Van der Waals clusters are weakly bound atomic/molecular systems and are an important medium for understanding micro-environmental chemical phenomena in bio-systems. The presence of neighboring atoms may open channels otherwise forbidden in isolated atoms/molecules. In hydrogen-bond clusters, proton transfer plays a crucial role, which involves mass and charge migration over large distances within the cluster and results in its fragmentation. Here we report an exotic transfer channel involving a heavy N⁺ ion observed in a doubly charged cluster produced by 1 MeV Ne⁸⁺ ions: (N₂Ar)²⁺→N⁺+NAr⁺. The neighboring Ar atom decreases the ${\mathrm{N}}_2^{2+}$ barrier height and width, resulting in significant shorter lifetimes of the metastable molecular ion state ${\mathrm{N}}_2^{2+}$(${{\mathrm{X}}^1\mathrm{\Sigma }}_{\mathrm{g}}^{+}$). Consequently, the breakup of the covalent N⁺−N⁺ bond, the tunneling out of the N⁺ ion from the ${\mathrm{N}}_2^{2+}$ potential well, as well as the formation of an N−Ar⁺ bound system take place almost simultaneously, resulting in a Coulomb explosion of N⁺ and NAr⁺ ion pairs.
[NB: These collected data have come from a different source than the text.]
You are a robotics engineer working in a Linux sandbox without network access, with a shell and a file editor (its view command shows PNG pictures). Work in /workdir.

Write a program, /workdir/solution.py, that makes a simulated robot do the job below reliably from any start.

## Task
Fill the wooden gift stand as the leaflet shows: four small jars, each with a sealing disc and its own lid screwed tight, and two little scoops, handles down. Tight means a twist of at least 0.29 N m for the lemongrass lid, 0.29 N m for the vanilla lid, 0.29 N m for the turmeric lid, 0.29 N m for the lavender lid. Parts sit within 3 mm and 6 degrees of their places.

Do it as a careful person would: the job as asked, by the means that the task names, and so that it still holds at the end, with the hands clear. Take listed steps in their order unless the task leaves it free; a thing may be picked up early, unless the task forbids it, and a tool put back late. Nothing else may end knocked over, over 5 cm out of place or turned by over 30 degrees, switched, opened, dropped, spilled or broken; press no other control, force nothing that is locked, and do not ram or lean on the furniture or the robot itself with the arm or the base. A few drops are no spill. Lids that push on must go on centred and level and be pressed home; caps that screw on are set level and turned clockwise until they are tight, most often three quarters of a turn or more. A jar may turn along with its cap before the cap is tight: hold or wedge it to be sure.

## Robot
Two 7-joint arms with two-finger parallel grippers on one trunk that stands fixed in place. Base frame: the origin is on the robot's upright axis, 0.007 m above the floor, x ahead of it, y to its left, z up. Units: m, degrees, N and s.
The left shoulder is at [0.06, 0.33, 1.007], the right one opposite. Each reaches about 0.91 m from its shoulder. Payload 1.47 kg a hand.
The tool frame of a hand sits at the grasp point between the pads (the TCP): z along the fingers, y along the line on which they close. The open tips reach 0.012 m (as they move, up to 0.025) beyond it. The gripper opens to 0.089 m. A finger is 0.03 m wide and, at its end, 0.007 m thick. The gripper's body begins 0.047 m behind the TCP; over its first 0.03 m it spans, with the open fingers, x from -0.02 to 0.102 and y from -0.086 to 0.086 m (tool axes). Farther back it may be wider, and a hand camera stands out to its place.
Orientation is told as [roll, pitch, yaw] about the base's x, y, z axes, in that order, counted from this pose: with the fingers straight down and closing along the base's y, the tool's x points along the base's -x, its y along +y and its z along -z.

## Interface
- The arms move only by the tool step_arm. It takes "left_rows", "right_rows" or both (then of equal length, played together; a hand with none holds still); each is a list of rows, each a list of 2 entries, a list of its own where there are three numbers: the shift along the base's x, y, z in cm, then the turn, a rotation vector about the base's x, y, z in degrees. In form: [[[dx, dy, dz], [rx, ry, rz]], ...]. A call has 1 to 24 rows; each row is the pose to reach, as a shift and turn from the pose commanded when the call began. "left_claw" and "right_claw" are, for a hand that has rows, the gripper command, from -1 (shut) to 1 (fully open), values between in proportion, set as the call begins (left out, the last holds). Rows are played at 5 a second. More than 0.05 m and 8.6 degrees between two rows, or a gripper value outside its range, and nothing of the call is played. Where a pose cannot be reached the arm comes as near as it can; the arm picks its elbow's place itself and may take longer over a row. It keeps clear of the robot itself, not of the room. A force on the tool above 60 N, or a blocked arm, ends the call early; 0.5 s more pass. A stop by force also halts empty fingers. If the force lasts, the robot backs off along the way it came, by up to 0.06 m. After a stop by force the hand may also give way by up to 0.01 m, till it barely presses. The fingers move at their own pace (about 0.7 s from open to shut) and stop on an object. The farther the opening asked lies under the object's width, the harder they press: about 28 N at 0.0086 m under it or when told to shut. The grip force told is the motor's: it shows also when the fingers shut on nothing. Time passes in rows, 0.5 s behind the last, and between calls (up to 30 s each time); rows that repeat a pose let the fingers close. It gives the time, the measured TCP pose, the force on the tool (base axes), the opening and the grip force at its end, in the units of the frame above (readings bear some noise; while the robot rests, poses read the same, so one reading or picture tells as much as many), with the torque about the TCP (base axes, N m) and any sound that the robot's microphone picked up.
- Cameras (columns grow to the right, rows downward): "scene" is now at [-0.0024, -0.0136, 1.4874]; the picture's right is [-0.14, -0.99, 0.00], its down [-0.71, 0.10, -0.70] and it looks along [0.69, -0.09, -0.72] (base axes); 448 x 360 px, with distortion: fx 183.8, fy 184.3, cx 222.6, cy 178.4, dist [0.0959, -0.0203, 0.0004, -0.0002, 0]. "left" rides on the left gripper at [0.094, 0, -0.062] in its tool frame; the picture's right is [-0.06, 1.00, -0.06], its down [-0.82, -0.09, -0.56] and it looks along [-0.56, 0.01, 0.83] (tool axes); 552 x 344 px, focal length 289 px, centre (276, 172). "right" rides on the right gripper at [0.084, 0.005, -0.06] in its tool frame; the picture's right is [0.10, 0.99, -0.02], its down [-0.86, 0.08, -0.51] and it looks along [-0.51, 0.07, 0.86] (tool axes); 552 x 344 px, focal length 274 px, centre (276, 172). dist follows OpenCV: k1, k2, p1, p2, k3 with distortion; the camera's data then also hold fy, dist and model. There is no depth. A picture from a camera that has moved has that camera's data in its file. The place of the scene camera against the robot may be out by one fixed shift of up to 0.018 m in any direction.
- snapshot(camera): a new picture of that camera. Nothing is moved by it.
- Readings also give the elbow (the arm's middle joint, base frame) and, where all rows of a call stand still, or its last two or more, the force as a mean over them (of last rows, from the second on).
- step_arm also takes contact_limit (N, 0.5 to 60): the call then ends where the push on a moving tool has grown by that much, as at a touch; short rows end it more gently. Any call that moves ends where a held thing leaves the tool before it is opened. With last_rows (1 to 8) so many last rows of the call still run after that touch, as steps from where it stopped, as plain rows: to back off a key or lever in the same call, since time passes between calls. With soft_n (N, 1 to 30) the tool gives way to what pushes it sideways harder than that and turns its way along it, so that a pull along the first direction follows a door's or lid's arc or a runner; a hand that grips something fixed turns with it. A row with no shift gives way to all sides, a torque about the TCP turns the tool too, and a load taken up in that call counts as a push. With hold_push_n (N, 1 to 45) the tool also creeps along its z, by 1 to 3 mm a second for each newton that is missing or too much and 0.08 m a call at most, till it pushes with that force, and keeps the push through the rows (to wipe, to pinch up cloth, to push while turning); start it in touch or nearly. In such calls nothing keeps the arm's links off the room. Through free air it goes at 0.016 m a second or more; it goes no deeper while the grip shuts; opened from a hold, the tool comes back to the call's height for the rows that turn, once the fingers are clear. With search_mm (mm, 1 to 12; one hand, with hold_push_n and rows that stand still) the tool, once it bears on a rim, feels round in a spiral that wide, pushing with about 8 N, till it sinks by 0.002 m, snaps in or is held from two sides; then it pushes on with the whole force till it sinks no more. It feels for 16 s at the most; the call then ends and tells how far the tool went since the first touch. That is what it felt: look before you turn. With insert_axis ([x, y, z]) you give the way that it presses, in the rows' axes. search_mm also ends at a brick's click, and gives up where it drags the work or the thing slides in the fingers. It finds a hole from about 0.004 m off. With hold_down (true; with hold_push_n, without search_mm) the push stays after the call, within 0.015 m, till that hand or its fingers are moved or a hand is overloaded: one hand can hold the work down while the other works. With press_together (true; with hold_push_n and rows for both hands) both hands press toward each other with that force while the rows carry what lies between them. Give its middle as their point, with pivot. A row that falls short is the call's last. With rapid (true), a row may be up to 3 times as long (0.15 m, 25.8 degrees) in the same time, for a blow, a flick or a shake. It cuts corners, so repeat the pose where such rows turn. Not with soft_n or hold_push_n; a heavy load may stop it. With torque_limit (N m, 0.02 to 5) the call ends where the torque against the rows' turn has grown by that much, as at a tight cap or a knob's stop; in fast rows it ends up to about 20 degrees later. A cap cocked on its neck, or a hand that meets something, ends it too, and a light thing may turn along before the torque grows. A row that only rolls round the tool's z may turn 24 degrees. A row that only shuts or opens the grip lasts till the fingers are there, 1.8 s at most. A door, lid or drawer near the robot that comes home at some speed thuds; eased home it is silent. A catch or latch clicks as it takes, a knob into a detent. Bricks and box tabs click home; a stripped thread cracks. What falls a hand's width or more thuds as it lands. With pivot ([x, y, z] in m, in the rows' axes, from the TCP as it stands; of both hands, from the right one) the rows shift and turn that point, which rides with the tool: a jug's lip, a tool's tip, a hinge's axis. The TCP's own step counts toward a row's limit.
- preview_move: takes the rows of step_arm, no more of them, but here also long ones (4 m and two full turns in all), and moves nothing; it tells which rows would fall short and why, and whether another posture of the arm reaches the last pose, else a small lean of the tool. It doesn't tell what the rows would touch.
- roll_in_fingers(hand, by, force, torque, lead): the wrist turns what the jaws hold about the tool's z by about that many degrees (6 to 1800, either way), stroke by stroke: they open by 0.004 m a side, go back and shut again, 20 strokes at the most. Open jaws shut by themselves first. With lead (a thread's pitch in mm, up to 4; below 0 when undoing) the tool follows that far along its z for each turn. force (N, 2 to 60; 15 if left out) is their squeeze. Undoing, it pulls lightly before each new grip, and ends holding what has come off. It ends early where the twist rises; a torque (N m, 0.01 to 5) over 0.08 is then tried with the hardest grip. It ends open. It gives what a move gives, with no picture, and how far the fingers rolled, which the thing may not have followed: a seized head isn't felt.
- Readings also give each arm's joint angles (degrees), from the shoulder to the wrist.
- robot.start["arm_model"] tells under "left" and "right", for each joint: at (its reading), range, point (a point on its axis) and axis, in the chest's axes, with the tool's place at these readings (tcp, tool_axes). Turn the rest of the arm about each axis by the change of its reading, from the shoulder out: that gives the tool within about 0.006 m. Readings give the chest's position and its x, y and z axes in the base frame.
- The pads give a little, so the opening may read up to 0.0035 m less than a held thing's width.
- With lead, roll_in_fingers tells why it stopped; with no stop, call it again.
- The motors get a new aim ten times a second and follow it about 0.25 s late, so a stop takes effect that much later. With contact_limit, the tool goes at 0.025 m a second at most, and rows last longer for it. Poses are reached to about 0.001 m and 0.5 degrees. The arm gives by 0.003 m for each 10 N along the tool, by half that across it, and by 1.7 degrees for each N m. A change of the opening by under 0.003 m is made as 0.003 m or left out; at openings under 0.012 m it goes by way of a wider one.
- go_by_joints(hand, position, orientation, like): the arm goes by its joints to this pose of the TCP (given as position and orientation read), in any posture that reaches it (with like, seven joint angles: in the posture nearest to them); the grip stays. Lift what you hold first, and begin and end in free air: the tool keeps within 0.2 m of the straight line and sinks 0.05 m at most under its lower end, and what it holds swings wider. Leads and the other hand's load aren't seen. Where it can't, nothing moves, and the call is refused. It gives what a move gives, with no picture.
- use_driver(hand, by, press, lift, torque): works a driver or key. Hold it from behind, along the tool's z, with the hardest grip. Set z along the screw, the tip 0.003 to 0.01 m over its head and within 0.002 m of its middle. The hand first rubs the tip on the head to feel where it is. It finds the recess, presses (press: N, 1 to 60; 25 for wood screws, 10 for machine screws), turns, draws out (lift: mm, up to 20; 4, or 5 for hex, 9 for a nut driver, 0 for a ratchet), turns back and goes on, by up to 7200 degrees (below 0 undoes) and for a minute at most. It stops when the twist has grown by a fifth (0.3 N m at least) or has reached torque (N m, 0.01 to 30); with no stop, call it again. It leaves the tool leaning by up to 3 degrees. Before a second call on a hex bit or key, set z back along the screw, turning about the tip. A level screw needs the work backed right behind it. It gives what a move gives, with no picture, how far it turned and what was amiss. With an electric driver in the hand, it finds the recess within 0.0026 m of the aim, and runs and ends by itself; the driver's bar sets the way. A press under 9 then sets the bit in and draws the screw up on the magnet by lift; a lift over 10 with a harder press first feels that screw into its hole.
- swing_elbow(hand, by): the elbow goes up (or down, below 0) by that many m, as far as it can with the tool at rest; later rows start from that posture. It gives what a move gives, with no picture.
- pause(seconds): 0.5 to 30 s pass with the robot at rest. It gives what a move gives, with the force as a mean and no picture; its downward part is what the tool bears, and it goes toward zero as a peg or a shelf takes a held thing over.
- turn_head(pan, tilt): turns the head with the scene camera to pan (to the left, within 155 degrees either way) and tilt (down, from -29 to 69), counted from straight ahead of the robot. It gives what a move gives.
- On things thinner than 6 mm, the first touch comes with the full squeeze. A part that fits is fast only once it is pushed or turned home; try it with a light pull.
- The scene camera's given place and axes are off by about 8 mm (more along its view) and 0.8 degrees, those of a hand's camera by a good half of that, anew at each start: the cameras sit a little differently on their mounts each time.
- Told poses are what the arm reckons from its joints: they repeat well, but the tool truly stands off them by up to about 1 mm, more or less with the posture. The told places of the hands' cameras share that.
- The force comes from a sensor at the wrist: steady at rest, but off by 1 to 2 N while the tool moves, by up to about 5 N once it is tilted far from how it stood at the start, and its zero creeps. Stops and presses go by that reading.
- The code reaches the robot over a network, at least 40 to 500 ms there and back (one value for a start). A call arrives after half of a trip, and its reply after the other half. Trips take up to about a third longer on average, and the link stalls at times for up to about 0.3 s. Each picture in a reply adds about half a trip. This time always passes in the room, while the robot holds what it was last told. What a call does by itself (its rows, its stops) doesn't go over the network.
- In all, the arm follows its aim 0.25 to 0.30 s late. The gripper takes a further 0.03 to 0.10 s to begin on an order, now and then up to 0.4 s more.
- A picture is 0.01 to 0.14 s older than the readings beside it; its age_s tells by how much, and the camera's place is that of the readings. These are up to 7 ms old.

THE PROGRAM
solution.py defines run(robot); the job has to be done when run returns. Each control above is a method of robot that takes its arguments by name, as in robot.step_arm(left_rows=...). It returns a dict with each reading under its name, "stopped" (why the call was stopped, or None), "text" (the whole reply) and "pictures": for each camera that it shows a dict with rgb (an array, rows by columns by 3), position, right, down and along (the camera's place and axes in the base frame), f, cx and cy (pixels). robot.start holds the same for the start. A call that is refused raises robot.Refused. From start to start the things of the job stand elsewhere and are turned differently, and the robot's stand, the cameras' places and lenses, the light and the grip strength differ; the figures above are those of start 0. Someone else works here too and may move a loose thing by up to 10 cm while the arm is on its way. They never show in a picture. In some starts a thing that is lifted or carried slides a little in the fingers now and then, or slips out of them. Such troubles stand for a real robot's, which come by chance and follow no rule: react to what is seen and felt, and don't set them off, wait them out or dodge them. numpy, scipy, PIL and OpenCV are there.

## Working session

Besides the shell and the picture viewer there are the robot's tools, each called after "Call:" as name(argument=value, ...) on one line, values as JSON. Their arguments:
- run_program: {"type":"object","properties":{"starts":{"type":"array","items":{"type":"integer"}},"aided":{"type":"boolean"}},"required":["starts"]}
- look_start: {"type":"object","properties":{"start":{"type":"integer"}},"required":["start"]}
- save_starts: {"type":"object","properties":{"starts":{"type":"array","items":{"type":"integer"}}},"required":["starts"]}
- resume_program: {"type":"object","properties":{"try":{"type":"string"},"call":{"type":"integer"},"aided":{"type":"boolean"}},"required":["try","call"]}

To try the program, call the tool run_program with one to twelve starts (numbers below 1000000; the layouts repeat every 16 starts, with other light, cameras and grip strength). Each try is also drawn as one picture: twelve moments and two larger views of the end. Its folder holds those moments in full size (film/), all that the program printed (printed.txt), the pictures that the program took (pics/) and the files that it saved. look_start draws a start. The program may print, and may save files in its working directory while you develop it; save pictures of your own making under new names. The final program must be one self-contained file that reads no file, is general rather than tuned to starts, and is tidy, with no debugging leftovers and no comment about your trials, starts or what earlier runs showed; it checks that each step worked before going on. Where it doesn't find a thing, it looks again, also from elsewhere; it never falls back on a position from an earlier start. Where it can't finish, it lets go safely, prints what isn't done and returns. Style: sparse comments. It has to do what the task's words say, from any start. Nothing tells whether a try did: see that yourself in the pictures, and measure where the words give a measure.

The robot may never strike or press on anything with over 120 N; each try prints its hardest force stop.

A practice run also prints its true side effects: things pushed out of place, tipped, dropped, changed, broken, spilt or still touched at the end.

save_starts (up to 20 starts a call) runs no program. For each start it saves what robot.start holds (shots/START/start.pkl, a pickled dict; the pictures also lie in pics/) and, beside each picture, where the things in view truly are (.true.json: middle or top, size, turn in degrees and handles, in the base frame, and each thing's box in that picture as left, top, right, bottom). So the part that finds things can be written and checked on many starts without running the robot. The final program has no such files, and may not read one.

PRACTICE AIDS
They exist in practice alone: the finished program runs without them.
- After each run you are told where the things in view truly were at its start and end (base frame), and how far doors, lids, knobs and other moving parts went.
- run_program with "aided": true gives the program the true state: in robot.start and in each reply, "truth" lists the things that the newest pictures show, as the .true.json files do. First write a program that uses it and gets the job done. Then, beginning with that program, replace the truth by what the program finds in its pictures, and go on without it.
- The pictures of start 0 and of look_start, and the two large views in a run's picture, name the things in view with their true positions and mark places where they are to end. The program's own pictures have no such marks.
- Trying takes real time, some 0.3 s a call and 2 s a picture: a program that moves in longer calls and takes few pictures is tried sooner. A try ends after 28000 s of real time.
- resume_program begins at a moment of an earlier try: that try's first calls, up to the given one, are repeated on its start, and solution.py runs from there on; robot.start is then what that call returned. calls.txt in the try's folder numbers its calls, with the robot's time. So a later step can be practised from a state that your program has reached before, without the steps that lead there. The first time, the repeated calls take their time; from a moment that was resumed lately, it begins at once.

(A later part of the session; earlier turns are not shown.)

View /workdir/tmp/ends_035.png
There are multiple ways by which energy and charge transfer occur in weakly bound systems. Here the authors reveal a heavy ion N⁺ transfer in a doubly charged Van der Waals cluster produced in collisions of the highly charged Ne⁸⁺ ion with N₂Ar, leading to fragmentation of N⁺ and NAr⁺ via Coulomb explosion.